Christianity Today put out a recent statistic on just how much a decline the religion is facing today … in an astounding trending data set, within the past half century, all of the religions including differing denominations have been either a.) incrementally sloping down in numbers or b.) flatlining and experiencing no new growth.
Only one religion bucked the trend and not only has it been growing in the past fifty years, but its growth pattern is exponential. I’m a person of science, so whenever there’s numerical growth of exponential proportions, I pay attention to it. It’s significant.
Statistically significant.
That singular religion is that of “no religion.” No belief in one particular set of beliefs. It’s culminated by agnostics to atheists to spiritualists to humanists; name them what you will, but they’re prevalent.
Not only is this the growing belief system, but they’re trending to one day be the heads of states, majority voices in financial decisions, leaders in education and think-tanks, and fathers and mothers. This is the fastest growing belief culture in the postmodern society – or, better put in our Western setting, post-Christian culture.
If this is true, then it’s just as important to figure out how and why they think and make decisions the way they do as it is to learn a new language to share Jesus to a remote village in the Himalayas.
Common Threads
If we as church planters, particularly those of us who are called to planting in the specific context of the Western post-modern world, were to sit down with the quintessential post-modern, post-Christian person, what might the common threads of impressions and assumptions be for them?
In my time walking with many of this emerging generation, here is what typically narrates the story of a postmodern person:
- suspicious of the older generation
- suspicious of authority figures
- passion for “righting” things, especially social reform
- veering away from external sets of morality or rules and instead leaning towards internal “rightness” and what “feels good”
- passion for being good people and doing good things for the benefit of the greater good
- moving away from institutionalized anything let alone religion
- often feel like life is good but feel this overwhelming sense, particularly after achieving their material or status goals, that there’s something more – a definite search for “more” is going on
- there are just too many things that are speaking into their lives that most of the time, you just want to shut it off and just listen to your own instinct
- a high value for the “empowered self” and a high value for equality
- humanism is the truest thing
Significant Shaping
The significant thought process that shapes a post-modern person’s formation of truth is this (the first trumping the voice of the next and the next and so on):
1st: personal experiences and experiences of my friends and family
2nd: research or reasoning verifying these experiences
3rd: tradition or history backing up the reasoning
4th: and at a distant last place, is the Word of God.
These are the ideas and processes that we need to pay attention to.
How Can We Engage?
So, what do we do with this? I think it’s twofold in engaging with the post-modern person:
- Help them experience something positive, remarkable and personal about and with God
- Help them connect God’s revealed Word with their personal experiences
If one’s personal experience will trump and speak into shaping a truth, more than anything else, then provide spaces and people for them to experience deep positive truths about God and with God.

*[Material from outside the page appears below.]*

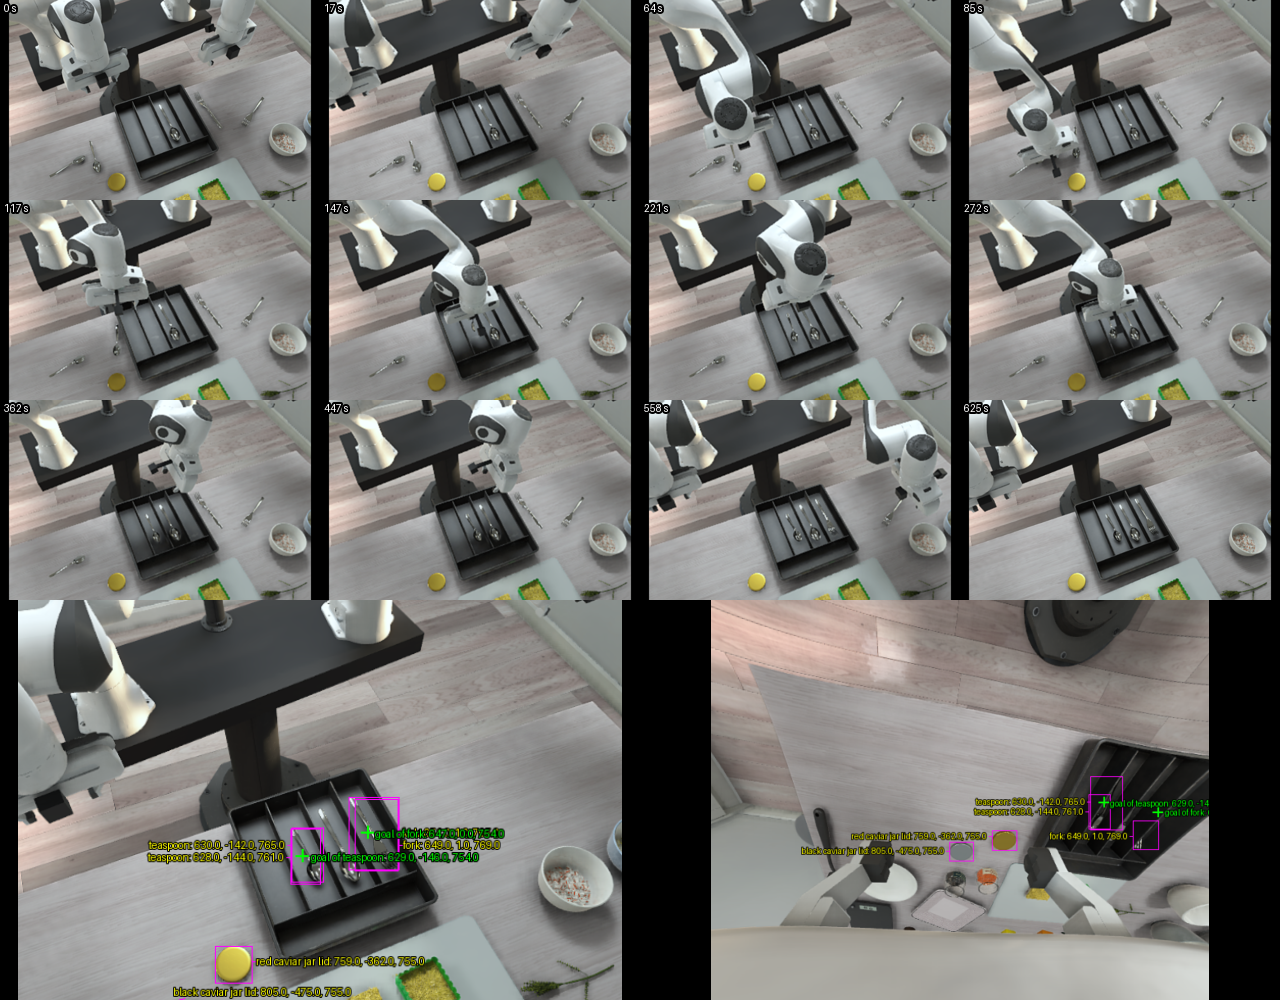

In our community, we bypass the second and third thought processes and attempt to connect the first and fourth: we create settings where people will connect their personal experiences with God’s Word – their personal truths meeting God’s truth face to face.
We practice the first mode by providing environments where people can experience God in a personal way by focusing on personal storytelling and participating in an assortment of ways for people to connect with God one on one (including listening prayer, reflecting personally on a song, quiet meditation, writing poetry, painting impressions, asking God simple questions, etc).
We engage with the second mode by experiencing God’s Word together in reading, studying, or teaching, and carving out space every time to have a personal response, whether affirming or struggling.
We also practice connecting God’s revealed Word through words of prophecy and prayer to share with one another. These are normal practices in our community, so that, it will be a normal practice when engaging with other post-modern persons in our context.
Significant Experience
Allegiance is shown shown in the culture people build around them. Oftentimes, particularly for this postmodern generation, it will be doing “good” things by “good” people for the greater “good”. But good without God is ill-defined and never good.
We in leadership need to shape communities to be people who have a different internal truth voice over their own – help them to put allegiance in God more than anything else.
We need to help them engage in God’s truth in a way that they experience something personal that they can’t reason away. As He says in Isaiah 55:11: “[S]o is my word that goes out from my mouth: It will not return to me empty, but will accomplish what I desire and achieve the purpose for which I sent it.”
God wants to engage with His people. God wants to be the truth that shapes what we think, how we feel, and what we do.
And that is significant for a post-modern person who has connected his or her personal experience with the God who is the ultimate good and most intimately personal.